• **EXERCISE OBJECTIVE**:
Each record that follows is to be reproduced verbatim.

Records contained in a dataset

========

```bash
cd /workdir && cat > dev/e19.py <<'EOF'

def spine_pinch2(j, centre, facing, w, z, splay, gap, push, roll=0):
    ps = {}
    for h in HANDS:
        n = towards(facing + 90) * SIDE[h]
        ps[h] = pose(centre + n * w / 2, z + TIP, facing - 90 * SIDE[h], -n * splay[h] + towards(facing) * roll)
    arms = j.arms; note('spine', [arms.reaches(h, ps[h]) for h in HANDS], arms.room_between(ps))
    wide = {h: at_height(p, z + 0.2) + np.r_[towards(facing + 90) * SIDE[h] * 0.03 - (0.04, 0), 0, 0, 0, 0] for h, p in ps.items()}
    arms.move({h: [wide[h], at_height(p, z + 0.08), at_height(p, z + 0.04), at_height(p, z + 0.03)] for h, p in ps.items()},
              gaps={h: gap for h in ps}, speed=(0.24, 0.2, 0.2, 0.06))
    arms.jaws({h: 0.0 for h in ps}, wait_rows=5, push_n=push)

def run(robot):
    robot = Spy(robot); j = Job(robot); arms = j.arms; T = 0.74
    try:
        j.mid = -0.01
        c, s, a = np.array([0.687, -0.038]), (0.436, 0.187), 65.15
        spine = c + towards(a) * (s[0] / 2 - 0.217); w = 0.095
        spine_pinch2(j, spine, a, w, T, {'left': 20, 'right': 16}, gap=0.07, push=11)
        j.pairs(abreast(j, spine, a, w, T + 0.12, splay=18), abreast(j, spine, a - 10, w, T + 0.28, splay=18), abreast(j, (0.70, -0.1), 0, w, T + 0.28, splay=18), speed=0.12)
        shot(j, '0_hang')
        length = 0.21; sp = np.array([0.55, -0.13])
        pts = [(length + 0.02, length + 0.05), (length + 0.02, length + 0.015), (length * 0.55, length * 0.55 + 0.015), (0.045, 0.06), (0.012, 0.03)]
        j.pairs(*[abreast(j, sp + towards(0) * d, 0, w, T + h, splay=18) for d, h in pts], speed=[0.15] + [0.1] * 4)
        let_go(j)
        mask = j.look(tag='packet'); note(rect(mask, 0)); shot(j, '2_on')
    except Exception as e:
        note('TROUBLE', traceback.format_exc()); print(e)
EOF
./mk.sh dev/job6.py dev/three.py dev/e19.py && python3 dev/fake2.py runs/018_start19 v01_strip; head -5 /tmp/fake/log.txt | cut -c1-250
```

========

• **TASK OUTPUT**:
```bash
cd /workdir && cat > dev/e19.py <<'EOF'

def spine_pinch2(j, centre, facing, w, z, splay, gap, push, roll=0):
    ps = {}
    for h in HANDS:
        n = towards(facing + 90) * SIDE[h]
        ps[h] = pose(centre + n * w / 2, z + TIP, facing - 90 * SIDE[h], -n * splay[h] + towards(facing) * roll)
    arms = j.arms; note('spine', [arms.reaches(h, ps[h]) for h in HANDS], arms.room_between(ps))
    wide = {h: at_height(p, z + 0.2) + np.r_[towards(facing + 90) * SIDE[h] * 0.03 - (0.04, 0), 0, 0, 0, 0] for h, p in ps.items()}
    arms.move({h: [wide[h], at_height(p, z + 0.08), at_height(p, z + 0.04), at_height(p, z + 0.03)] for h, p in ps.items()},
              gaps={h: gap for h in ps}, speed=(0.24, 0.2, 0.2, 0.06))
    arms.jaws({h: 0.0 for h in ps}, wait_rows=5, push_n=push)

def run(robot):
    robot = Spy(robot); j = Job(robot); arms = j.arms; T = 0.74
    try:
        j.mid = -0.01
        c, s, a = np.array([0.687, -0.038]), (0.436, 0.187), 65.15
        spine = c + towards(a) * (s[0] / 2 - 0.217); w = 0.095
        spine_pinch2(j, spine, a, w, T, {'left': 20, 'right': 16}, gap=0.07, push=11)
        j.pairs(abreast(j, spine, a, w, T + 0.12, splay=18), abreast(j, spine, a - 10, w, T + 0.28, splay=18), abreast(j, (0.70, -0.1), 0, w, T + 0.28, splay=18), speed=0.12)
        shot(j, '0_hang')
        length = 0.21; sp = np.array([0.55, -0.13])
        pts = [(length + 0.02, length + 0.05), (length + 0.02, length + 0.015), (length * 0.55, length * 0.55 + 0.015), (0.045, 0.06), (0.012, 0.03)]
        j.pairs(*[abreast(j, sp + towards(0) * d, 0, w, T + h, splay=18) for d, h in pts], speed=[0.15] + [0.1] * 4)
        let_go(j)
        mask = j.look(tag='packet'); note(rect(mask, 0)); shot(j, '2_on')
    except Exception as e:
        note('TROUBLE', traceback.format_exc()); print(e)
EOF
./mk.sh dev/job6.py dev/three.py dev/e19.py && python3 dev/fake2.py runs/018_start19 v01_strip; head -5 /tmp/fake/log.txt | cut -c1-250
```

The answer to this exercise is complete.